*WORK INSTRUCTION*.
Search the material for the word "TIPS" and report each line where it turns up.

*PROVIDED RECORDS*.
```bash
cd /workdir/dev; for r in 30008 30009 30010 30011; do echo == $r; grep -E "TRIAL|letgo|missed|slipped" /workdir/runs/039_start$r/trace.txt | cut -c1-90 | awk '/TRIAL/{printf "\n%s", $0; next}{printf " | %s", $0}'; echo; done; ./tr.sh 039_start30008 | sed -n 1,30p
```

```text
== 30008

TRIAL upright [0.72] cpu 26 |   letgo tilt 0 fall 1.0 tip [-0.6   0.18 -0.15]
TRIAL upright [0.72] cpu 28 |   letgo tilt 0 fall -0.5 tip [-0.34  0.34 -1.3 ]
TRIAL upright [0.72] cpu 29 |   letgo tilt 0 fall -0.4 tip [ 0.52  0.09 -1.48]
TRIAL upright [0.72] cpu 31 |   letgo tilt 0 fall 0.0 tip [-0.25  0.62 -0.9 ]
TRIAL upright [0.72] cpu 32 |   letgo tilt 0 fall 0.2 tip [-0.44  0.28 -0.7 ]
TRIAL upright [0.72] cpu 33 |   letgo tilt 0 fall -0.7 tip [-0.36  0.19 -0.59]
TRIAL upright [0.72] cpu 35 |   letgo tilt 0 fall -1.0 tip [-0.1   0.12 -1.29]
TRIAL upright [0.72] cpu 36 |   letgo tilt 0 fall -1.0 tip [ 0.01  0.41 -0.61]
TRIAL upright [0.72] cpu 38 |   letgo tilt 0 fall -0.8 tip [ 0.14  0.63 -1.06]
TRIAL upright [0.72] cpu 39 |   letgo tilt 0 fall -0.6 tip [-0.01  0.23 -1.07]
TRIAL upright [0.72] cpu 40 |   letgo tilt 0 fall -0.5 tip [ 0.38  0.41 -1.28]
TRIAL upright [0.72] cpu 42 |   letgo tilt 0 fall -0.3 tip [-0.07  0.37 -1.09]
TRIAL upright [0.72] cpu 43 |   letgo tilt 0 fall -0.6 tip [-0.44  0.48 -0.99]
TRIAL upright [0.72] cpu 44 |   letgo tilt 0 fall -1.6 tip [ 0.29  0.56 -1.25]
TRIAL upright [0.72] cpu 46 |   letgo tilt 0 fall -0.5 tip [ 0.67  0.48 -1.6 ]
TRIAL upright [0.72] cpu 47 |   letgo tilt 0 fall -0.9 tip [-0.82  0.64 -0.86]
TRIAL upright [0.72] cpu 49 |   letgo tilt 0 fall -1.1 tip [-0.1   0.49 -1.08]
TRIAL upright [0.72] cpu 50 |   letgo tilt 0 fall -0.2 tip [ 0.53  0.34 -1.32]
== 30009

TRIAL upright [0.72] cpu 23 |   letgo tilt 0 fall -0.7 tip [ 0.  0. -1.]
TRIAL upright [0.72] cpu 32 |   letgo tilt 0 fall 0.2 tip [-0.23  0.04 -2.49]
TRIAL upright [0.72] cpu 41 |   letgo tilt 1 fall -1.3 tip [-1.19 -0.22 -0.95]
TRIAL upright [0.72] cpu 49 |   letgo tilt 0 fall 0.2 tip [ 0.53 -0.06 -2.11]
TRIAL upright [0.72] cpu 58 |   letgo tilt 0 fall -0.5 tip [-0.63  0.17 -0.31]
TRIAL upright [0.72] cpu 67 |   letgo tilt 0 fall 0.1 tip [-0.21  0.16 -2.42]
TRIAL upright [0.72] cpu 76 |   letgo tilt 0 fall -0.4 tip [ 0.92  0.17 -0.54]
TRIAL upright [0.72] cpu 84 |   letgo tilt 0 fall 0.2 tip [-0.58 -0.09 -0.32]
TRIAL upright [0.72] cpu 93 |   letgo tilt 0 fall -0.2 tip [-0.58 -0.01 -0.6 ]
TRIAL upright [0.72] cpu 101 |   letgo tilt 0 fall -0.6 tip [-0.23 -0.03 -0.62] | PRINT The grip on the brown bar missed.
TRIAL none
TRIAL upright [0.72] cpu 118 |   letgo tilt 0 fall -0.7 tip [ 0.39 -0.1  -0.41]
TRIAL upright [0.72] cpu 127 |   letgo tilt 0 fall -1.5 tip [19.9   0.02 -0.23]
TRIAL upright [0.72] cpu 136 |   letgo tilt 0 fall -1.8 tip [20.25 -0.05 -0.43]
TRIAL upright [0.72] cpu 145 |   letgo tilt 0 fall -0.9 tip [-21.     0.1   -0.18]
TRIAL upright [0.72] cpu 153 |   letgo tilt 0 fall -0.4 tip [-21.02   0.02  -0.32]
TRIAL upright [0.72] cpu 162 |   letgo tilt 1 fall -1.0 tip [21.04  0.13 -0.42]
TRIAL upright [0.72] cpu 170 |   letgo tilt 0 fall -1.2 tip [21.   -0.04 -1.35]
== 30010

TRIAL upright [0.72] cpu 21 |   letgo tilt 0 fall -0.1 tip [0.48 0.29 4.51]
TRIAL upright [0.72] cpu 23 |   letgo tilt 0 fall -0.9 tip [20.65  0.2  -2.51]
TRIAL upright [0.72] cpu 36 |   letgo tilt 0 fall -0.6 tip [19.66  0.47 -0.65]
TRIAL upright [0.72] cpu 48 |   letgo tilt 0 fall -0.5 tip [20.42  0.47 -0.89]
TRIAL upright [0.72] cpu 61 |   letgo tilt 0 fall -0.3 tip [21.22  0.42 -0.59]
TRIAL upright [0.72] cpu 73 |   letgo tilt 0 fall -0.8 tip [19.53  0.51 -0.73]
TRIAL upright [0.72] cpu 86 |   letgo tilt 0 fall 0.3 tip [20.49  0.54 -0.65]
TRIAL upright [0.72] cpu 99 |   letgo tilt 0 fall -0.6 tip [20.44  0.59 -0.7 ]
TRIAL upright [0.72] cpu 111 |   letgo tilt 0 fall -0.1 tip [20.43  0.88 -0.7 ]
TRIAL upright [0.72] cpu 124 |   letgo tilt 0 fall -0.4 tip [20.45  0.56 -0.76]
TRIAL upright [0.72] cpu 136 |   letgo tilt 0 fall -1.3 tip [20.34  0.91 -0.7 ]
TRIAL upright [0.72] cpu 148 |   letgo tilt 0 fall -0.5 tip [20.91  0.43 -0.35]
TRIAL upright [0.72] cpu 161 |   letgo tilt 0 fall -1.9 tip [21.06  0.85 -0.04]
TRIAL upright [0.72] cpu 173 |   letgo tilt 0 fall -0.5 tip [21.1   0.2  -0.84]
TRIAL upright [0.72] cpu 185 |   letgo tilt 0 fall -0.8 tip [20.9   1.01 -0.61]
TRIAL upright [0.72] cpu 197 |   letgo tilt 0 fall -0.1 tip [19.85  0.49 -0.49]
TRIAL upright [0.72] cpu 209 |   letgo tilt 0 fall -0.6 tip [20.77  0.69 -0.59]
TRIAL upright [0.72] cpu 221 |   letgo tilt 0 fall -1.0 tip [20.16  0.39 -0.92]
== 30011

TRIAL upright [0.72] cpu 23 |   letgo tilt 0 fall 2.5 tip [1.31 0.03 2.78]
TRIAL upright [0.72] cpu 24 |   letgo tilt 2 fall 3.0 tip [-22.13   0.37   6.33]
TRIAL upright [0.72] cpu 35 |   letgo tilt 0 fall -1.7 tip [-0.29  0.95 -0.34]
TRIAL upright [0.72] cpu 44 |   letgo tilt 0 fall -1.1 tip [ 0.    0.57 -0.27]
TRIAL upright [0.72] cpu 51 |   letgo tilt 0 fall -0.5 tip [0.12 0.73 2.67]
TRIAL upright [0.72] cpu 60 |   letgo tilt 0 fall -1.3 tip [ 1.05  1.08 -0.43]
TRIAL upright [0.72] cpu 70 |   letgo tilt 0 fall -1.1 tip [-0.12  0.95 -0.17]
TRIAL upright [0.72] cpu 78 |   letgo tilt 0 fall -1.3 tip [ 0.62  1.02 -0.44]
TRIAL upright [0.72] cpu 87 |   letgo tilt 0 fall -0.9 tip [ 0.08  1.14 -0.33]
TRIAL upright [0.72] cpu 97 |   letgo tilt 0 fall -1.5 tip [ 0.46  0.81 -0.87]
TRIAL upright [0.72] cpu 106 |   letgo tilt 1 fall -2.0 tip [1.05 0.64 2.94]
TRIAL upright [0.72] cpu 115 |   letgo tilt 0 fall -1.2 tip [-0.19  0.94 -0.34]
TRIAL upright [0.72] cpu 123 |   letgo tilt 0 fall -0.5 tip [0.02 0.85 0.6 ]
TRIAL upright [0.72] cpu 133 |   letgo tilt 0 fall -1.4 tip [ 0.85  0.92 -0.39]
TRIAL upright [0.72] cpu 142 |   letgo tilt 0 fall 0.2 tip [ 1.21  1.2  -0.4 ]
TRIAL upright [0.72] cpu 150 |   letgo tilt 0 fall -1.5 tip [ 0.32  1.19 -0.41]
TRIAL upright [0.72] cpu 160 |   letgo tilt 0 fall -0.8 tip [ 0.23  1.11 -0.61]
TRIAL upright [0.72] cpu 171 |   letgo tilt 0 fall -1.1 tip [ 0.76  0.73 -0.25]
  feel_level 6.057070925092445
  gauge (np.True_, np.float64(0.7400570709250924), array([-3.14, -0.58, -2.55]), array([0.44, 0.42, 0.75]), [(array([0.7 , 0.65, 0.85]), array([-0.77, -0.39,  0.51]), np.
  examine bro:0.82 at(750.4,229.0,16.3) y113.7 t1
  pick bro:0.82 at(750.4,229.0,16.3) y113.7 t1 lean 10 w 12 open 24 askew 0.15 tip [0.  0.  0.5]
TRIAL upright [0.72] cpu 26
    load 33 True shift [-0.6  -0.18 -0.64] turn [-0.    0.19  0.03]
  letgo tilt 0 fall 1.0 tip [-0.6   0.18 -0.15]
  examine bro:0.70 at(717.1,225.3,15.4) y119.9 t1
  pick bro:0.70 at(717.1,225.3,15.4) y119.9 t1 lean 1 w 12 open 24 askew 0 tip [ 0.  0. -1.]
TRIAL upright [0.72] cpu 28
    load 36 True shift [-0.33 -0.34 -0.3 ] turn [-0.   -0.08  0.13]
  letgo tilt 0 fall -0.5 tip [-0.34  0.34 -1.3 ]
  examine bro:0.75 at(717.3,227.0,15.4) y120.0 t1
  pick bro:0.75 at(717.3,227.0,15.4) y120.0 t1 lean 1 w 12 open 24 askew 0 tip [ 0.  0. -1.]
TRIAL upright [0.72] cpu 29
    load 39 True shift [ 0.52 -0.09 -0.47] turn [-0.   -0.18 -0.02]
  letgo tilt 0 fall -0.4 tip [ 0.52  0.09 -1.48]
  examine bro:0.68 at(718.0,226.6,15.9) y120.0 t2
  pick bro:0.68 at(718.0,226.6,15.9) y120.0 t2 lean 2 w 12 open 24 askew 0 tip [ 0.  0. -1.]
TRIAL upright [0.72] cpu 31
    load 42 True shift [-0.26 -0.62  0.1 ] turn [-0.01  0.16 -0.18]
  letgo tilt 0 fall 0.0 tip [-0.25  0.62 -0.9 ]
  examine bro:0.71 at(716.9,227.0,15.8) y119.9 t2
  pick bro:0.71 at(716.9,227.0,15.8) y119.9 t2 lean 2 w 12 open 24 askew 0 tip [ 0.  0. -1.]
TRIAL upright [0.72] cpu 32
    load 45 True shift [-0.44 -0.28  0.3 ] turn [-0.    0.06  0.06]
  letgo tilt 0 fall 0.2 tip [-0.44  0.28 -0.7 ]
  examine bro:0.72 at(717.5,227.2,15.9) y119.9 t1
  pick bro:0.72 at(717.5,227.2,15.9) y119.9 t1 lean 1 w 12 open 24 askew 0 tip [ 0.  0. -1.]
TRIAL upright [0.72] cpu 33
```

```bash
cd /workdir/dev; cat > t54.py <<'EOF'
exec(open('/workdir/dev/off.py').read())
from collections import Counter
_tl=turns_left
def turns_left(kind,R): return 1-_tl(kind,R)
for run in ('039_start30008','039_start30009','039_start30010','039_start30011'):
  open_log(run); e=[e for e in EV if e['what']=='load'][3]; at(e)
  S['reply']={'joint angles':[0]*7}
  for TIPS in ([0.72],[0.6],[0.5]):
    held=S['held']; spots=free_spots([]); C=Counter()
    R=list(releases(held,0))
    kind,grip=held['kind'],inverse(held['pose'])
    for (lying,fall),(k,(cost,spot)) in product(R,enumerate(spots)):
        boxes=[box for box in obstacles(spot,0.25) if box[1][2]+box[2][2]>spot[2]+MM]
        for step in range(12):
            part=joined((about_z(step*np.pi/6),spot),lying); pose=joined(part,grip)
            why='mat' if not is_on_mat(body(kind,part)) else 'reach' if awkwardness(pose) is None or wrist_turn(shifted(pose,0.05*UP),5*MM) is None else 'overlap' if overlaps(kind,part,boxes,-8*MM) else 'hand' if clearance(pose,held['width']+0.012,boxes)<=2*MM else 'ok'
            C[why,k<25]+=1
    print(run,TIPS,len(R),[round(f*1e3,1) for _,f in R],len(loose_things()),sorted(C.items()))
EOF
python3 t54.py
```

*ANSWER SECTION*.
  for TIPS in ([0.72],[0.6],[0.5]):
    print(run,TIPS,len(R),[round(f*1e3,1) for _,f in R],len(loose_things()),sorted(C.items()))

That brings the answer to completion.